Output: [3,9,20,null,null,15,7]

Example 2:

Input: preorder = [-1], inorder = [-1]

Output: [-1]

Constraints:

To solve the “Construct Binary Tree from Preorder and Inorder Traversal” problem in Java with a Solution class, we’ll use a recursive approach. Below are the steps:

  1. Create a Solution class: Define a class named Solution to encapsulate our solution methods.

  2. Create a buildTree method: This method takes two integer arrays, preorder and inorder, as input and returns the constructed binary tree.

  3. Check for empty arrays: Check if either of the arrays preorder or inorder is empty. If so, return null, as there’s no tree to construct.

  4. Define a helper method: Define a recursive helper method build to construct the binary tree.
    • The method should take the indices representing the current subtree in both preorder and inorder.
    • The start and end indices in preorder represent the current subtree’s preorder traversal.
    • The start and end indices in inorder represent the current subtree’s inorder traversal.
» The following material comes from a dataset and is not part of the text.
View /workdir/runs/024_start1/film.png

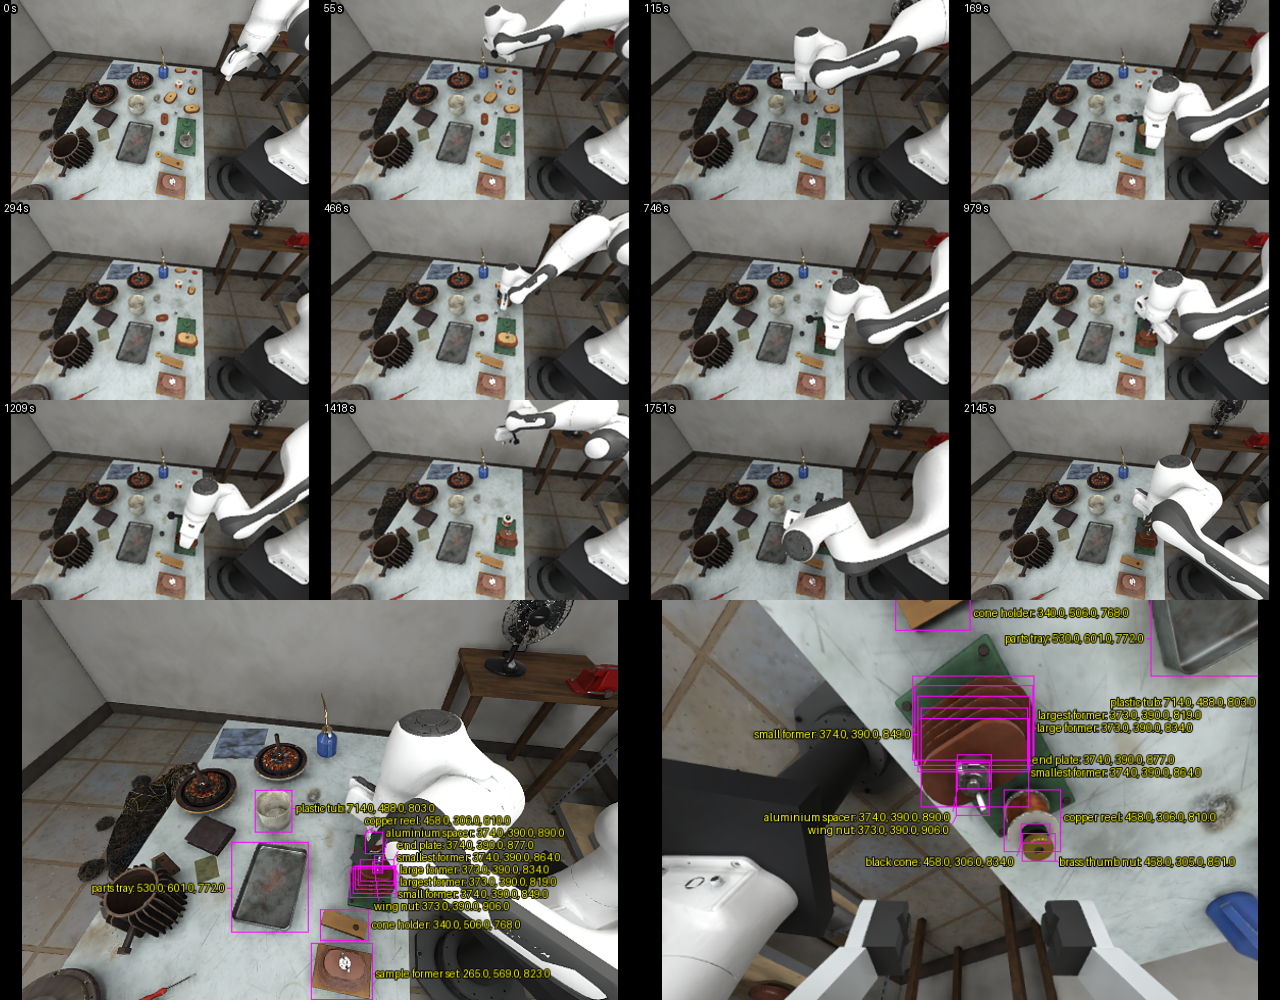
  5. Base case: If the start index of preorder is greater than the end index or if the start index of inorder is greater than the end index, return null.

  6. Find the root node: The root node is the first element in the preorder array.
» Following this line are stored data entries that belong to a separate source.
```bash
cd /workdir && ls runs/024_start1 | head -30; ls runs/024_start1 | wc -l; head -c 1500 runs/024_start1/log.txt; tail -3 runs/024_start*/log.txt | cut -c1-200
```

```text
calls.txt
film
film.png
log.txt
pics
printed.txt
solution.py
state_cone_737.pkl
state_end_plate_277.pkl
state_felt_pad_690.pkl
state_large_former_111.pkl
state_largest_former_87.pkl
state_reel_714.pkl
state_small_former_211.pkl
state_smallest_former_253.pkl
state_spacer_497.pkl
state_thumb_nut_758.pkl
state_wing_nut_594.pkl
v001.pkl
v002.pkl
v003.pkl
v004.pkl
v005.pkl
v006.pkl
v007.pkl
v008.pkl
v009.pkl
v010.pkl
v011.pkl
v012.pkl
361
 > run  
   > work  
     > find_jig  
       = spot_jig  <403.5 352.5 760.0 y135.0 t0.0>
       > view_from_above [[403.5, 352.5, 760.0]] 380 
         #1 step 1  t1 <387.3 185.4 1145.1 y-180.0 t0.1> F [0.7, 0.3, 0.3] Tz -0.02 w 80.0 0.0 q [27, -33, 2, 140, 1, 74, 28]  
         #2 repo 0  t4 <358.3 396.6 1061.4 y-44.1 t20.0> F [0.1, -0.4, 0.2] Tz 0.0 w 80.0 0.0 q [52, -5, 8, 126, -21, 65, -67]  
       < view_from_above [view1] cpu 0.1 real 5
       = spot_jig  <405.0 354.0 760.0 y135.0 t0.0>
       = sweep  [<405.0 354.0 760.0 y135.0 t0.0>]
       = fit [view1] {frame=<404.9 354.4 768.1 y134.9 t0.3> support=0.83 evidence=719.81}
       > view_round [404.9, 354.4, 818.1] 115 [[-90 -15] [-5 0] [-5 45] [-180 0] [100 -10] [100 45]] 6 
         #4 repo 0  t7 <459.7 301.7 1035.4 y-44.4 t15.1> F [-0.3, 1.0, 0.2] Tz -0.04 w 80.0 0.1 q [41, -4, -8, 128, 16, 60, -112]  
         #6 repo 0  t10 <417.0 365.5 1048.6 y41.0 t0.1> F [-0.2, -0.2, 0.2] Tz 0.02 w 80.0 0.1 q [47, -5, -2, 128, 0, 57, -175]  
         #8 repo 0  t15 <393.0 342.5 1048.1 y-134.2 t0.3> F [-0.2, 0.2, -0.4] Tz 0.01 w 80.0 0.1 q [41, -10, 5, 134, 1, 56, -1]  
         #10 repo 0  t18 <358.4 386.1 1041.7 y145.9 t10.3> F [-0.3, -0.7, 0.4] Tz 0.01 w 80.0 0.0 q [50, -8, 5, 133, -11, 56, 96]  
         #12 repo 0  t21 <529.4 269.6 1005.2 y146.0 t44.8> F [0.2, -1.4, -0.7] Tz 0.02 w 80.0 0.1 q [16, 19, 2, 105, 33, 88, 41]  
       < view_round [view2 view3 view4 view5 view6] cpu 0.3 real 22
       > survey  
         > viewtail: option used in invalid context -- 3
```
  7. Find the root’s position in inorder: Iterate through the inorder array to find the root’s position.

  8. Recursively build left and right subtrees:
    • Recursively call the build method for the left subtree with updated indices.
    • Recursively call the build method for the right subtree with updated indices.
  9. Return the root node: After constructing the left and right subtrees, return the root node.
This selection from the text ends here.